Respected Māori author and academic honoured by Royal Society

Dr Aroha Harris, senior lecturer in History at the University of Auckland, has been awarded the inaugural Royal Society Te Apārangi Early Career Researcher Award in Humanities for her substantial contributions to the award-winning Māori history, Tangata Whenua: An Illustrated History.
“This award is a wonderful recognition of Māori history. I'm very proud,” says Dr Harris who is currently on secondment at the Waitangi Tribunal.

Dr Harris co-wrote Tangata Whenua with the late University Professor of History, Dame Judith Binney FRSNZ and Atholl Anderson FRSNZ. She was lead author of the book’s final 135-page section, “Te Ao Hurihuri: The Changing World,” which explores the sociocultural history of twentieth-century Māori.

These four chapters reveal the significant economic and sociocultural challenges that Māori experienced by telling local stories that illustrate and emphasise Māori resilience and creativity.

The Society’s award selection committee noted that Dr Harris had diverged from the tendency in other histories to focus on Māori political struggles and Māori-Crown relationships.
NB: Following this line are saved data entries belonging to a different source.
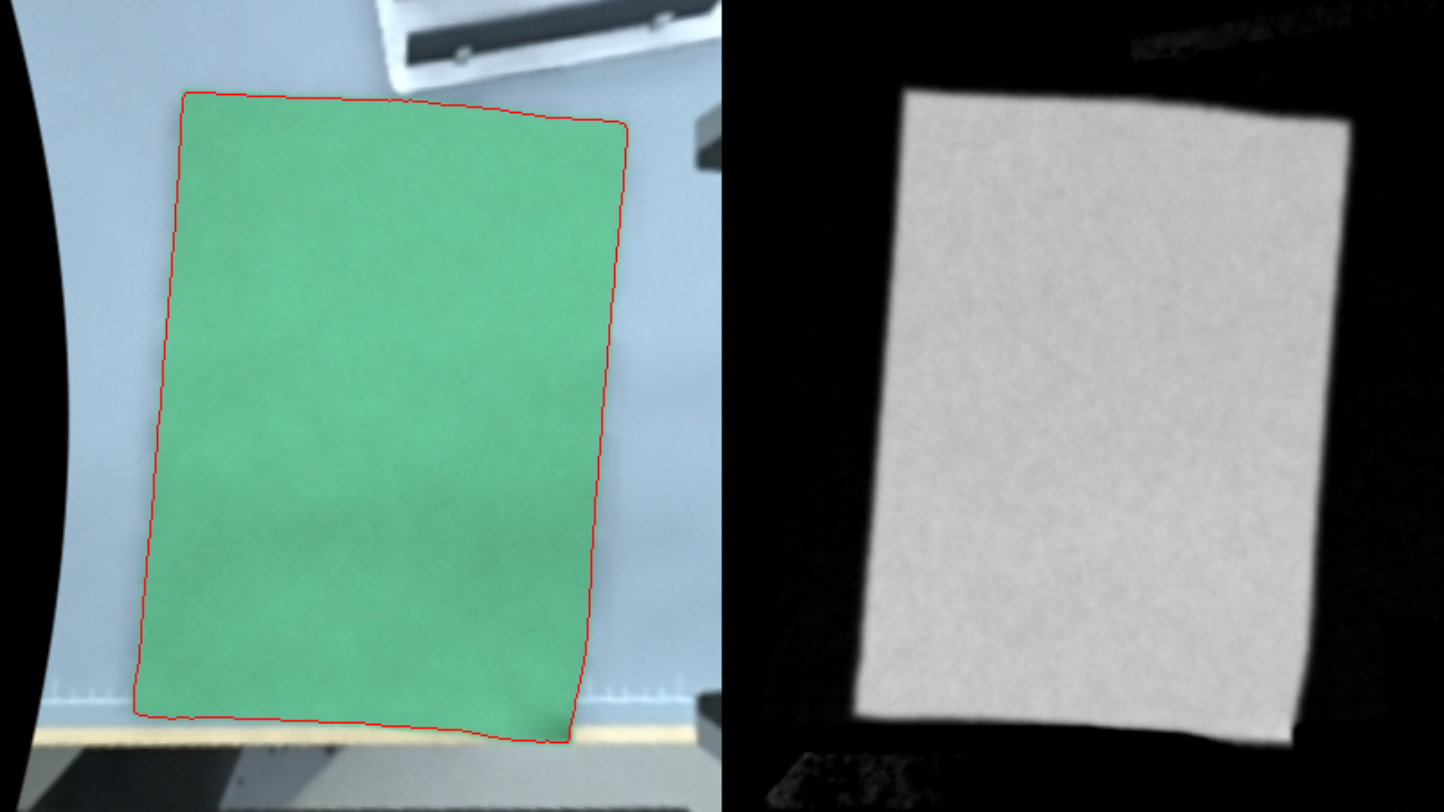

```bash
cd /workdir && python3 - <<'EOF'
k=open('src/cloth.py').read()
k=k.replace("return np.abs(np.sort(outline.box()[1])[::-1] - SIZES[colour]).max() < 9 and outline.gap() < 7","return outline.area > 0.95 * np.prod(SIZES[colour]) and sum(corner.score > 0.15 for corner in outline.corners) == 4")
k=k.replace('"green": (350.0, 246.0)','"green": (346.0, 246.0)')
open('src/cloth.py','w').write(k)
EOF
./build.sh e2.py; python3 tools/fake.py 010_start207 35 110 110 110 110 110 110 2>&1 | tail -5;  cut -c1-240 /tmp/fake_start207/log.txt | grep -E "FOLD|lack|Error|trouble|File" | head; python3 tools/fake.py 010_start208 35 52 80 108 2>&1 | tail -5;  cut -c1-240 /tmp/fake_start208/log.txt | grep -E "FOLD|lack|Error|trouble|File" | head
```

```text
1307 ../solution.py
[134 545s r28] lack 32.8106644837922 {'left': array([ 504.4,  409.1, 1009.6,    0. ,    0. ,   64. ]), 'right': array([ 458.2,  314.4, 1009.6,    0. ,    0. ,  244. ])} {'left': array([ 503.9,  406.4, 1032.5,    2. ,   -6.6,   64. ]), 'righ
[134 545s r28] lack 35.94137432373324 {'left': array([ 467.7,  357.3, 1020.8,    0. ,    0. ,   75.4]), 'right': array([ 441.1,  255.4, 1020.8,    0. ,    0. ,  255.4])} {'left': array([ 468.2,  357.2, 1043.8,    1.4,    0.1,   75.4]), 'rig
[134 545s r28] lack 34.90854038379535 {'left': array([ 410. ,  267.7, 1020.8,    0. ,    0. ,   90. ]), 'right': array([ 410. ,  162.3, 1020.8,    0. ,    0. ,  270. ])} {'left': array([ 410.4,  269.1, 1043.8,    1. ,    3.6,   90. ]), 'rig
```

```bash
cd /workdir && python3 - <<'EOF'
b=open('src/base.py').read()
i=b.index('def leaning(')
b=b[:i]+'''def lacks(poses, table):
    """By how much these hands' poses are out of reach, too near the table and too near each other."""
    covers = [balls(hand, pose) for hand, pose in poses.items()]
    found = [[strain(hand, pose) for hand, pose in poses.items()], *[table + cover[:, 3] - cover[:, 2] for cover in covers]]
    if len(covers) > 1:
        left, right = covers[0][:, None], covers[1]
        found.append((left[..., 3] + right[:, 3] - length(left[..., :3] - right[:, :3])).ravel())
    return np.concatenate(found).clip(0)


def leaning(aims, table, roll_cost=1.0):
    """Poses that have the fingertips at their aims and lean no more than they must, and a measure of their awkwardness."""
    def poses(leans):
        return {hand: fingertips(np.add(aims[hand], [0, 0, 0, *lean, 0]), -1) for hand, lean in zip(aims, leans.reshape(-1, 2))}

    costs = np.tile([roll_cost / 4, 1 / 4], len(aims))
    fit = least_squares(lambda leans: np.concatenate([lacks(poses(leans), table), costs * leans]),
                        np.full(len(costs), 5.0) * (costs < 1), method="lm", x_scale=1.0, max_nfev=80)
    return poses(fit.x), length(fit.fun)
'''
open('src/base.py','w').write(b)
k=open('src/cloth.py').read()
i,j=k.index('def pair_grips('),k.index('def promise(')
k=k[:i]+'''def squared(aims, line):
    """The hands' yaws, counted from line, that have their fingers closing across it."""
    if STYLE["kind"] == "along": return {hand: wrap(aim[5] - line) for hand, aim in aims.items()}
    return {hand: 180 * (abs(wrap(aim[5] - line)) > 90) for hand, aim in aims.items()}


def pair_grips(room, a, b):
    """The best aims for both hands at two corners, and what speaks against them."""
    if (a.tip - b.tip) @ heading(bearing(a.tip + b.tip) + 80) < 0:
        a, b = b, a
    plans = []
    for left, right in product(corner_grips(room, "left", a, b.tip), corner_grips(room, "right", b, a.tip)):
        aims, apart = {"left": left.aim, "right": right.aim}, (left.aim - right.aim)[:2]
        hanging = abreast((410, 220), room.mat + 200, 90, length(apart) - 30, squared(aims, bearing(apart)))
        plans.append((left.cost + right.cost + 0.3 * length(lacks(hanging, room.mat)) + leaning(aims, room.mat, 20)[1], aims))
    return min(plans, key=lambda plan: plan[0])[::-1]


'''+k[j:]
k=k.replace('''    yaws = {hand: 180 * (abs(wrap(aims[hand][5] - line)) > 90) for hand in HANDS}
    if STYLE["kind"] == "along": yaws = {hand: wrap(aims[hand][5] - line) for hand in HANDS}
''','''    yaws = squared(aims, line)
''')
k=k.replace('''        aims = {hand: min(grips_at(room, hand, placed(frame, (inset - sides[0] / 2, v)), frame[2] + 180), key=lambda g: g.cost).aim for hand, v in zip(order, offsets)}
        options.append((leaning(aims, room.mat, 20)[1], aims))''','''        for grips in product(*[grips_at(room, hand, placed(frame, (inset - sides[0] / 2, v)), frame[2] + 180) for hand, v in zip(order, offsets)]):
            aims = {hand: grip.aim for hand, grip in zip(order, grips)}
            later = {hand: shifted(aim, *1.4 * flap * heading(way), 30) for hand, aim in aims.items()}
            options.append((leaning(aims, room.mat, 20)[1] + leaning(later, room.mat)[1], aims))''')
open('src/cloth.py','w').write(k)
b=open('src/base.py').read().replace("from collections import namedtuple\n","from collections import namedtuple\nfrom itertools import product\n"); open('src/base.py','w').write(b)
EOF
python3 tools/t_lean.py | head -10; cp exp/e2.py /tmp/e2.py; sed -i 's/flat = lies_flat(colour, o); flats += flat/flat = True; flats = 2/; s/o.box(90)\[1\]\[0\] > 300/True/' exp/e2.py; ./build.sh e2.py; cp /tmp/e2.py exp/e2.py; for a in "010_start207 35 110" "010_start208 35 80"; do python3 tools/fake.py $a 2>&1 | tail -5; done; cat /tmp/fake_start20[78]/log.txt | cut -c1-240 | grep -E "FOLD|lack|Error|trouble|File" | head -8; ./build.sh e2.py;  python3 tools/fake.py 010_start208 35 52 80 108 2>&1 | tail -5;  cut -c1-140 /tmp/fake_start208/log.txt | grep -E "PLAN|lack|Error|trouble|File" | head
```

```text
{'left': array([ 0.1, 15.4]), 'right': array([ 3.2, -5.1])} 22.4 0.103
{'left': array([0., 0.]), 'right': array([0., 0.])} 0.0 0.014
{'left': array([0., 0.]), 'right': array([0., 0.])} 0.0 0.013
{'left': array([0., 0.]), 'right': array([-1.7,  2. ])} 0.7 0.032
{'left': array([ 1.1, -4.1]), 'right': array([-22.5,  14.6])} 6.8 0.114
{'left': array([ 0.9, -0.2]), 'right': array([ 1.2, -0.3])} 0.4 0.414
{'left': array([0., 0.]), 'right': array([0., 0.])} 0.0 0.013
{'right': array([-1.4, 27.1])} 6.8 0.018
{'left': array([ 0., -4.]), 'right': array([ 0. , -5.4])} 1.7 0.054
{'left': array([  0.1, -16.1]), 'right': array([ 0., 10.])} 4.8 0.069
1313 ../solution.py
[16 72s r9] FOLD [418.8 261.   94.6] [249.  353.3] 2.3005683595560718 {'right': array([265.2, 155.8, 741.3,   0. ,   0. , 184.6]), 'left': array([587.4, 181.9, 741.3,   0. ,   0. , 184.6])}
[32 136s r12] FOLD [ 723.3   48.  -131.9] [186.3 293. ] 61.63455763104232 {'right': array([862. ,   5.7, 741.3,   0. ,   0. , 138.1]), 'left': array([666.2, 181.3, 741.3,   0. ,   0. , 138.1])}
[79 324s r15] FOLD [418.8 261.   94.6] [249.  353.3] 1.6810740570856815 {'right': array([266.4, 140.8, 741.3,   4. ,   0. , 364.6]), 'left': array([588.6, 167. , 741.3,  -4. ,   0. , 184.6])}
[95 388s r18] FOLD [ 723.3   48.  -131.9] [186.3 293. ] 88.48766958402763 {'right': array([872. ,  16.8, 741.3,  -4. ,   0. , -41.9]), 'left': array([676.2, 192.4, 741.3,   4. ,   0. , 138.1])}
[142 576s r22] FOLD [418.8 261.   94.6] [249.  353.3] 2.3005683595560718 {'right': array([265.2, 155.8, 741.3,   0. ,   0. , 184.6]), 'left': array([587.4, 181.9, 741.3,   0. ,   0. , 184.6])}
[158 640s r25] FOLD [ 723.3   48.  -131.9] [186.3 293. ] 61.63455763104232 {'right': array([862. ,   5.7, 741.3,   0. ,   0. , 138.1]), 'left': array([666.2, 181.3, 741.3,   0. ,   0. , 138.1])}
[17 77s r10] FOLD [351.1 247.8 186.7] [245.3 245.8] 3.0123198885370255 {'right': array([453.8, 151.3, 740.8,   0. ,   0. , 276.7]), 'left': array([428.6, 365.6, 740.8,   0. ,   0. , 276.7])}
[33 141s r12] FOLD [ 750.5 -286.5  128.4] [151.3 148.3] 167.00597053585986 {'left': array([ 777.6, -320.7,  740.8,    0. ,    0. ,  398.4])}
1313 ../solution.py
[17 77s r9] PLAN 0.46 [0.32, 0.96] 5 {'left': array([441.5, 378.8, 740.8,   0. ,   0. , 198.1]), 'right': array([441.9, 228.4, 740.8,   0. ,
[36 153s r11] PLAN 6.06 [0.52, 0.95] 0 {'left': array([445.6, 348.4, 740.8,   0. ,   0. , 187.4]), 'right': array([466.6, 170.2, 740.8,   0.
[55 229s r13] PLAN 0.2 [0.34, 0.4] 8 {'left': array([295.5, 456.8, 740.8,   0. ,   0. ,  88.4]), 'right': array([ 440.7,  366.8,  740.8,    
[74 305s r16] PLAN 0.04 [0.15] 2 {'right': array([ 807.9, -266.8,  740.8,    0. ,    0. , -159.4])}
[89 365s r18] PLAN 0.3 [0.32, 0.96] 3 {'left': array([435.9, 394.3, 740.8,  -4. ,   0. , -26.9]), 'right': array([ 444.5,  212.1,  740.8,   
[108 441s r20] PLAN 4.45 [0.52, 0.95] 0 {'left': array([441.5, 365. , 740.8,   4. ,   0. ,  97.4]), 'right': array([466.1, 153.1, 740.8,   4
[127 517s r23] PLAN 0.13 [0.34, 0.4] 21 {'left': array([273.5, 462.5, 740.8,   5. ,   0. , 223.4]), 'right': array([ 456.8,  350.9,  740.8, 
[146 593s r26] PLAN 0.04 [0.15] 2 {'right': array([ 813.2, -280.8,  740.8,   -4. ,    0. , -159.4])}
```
Instead she has provided new insights into lived reality for Māori, emphasising the creativity, resilience and agency of Māori communities in the face of significant sociocultural and economic challenges such as racism and poverty.

Dr Harris was appointed a member of the Waitangi Tribunal from 2008, she currently sits on the Te Rohe Potae (Wai 898) panel, which is investigating over 200 claims from Mokau in the south to Whaingaroa in the north. Her research-based teaching focuses on Māori policy and race relations, Māori historical methods including oral histories, and Māori perspectives of the past.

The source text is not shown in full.